I’ve had afterthoughts, about what I could have, would have, should have said. In those moments, my mind is processing the assault, that nearly left me for dead.
A calculated stab at the heart of my soul, is far beyond anything I expected, and out of my control. The attack is unmerciful, a burden to bear, exposing my imperfections, as though I didn’t care.
I’m forced to acknowledge, and sign the accusations against me, by the judge and jury. Scorned, shamed and shaking, I sign the injustice, with regret, in an unsteady, internal fury.
I return to my desk alone, in disbelief, feeling the full weight, of what just took place. I had made a mistake, and regretted feeling bullied, to sign a statement, that left me disgraced.

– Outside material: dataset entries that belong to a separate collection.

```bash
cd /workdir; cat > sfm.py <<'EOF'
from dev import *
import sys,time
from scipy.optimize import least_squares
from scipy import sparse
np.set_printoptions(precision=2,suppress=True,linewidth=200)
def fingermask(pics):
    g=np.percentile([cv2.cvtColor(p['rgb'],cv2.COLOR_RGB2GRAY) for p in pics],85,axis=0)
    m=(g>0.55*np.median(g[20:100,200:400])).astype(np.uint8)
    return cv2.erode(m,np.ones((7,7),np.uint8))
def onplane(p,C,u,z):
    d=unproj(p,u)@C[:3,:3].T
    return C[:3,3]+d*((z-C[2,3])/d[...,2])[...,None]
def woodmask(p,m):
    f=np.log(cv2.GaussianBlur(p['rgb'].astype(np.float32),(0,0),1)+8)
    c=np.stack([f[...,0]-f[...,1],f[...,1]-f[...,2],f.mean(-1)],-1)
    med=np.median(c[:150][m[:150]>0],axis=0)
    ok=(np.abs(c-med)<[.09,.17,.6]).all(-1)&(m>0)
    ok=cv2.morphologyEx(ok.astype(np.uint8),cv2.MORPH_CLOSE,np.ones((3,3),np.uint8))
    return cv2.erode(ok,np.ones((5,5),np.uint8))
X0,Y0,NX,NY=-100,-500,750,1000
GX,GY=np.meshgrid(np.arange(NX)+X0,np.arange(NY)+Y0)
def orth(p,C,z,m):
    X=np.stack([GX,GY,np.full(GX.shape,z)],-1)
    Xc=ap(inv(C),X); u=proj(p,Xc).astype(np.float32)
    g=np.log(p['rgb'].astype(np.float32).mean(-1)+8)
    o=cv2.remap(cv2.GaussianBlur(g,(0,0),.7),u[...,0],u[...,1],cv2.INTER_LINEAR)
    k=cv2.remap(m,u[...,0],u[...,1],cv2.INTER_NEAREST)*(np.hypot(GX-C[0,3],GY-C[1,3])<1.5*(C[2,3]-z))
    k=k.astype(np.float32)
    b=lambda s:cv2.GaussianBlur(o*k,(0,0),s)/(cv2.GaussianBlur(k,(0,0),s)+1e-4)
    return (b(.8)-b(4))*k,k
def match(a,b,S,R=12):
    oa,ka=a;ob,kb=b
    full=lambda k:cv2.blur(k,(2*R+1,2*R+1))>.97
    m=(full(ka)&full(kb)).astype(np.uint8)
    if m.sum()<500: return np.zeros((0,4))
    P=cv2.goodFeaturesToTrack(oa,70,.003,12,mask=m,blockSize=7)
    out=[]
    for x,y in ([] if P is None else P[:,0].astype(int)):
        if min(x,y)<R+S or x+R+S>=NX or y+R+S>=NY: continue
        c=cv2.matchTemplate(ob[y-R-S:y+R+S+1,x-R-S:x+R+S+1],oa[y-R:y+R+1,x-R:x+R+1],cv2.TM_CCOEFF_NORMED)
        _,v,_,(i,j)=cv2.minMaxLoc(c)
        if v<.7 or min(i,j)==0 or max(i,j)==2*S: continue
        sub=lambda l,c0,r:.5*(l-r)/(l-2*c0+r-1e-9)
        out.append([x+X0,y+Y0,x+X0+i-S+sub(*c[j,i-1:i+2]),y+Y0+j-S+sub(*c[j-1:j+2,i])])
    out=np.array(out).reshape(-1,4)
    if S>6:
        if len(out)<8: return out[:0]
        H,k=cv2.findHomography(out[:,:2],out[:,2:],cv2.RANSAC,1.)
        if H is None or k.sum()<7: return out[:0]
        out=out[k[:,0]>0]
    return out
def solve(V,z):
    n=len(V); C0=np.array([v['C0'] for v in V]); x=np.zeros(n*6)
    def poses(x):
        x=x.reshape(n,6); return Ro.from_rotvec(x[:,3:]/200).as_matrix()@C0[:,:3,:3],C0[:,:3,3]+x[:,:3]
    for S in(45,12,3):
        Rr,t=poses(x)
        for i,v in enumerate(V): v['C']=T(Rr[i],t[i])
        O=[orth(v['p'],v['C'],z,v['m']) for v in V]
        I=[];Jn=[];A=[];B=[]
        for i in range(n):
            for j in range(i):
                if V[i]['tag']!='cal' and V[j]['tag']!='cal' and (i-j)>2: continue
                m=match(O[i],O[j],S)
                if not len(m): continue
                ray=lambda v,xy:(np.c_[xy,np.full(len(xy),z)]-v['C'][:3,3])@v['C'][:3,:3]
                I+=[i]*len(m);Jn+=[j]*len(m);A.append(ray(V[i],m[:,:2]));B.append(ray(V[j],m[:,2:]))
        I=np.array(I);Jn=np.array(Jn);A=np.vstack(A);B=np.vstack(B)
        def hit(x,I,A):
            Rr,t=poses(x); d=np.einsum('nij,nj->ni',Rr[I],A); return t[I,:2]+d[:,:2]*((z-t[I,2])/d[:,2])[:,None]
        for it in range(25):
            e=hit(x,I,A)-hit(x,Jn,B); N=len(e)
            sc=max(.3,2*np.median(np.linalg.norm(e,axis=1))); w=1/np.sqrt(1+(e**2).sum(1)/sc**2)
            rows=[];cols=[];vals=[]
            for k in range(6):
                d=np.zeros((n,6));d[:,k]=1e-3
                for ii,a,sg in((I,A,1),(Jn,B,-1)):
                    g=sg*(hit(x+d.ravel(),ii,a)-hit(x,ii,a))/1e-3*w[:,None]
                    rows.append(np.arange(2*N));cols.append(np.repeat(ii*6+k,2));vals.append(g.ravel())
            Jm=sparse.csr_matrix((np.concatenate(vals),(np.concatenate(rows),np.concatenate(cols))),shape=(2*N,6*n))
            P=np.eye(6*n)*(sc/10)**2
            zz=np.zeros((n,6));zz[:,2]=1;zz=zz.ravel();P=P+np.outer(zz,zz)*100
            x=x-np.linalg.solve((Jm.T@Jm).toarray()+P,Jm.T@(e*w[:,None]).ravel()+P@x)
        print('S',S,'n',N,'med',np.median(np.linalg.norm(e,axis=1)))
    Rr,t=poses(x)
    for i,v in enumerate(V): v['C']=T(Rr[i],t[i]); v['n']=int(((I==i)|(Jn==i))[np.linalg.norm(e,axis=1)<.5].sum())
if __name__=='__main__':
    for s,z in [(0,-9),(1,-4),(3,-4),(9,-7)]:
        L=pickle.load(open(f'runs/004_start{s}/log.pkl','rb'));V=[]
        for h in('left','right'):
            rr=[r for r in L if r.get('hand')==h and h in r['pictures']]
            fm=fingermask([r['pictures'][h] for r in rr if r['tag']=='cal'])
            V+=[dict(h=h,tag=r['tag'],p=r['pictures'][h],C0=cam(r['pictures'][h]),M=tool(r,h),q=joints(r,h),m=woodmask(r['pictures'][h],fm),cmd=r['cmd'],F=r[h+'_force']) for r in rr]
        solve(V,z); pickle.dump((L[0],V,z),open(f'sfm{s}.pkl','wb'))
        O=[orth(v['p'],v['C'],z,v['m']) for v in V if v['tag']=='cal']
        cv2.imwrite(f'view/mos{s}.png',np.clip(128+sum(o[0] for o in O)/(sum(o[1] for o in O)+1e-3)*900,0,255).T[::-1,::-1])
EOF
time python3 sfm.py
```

I’ve had afterthoughts, about what I could have, would have, should have done, instead of losing sleep, and risking my life, but it was my daughter. I was young, out of my element, and numb.
It was 2:00 a.m. on a warm, summer night in 2007. I’m parked up under a street light at 10th St. and Traub. Surely, the unmistakable silhouette, of a passing driver, is my daughter, with little doubt.
I pursue her, crossing the road, passing tenant houses on Lynn, while flashing my headlights. Nearing the dead end, she slows to a stop, realizing it’s her mother. I leave my lights on, put my car in park, and exit onto the street, and into the dark.
She’s a beautiful sight for sore eyes, but she’s alone, stone faced and gaunt. Three days in crack houses has left her hungry, broke and desperate, with a gas gauge on empty.
She agrees to drive to a nearby Speedway, for gas and a snack. I so, want to believe she will follow me home. I’m exhausted. I can’t do this on my own. Turning it all over to Jesus was so tempting.
I’ve had afterthoughts about what I could have, would have, should have been with each day that turns to weeks, months and years. I often wonder, will tomorrow come, and where and to whom, will I begin with, to alleviate my fears? I’d like to be resourceful, and of some good to my parents, husband, in-laws, children, siblings and friends.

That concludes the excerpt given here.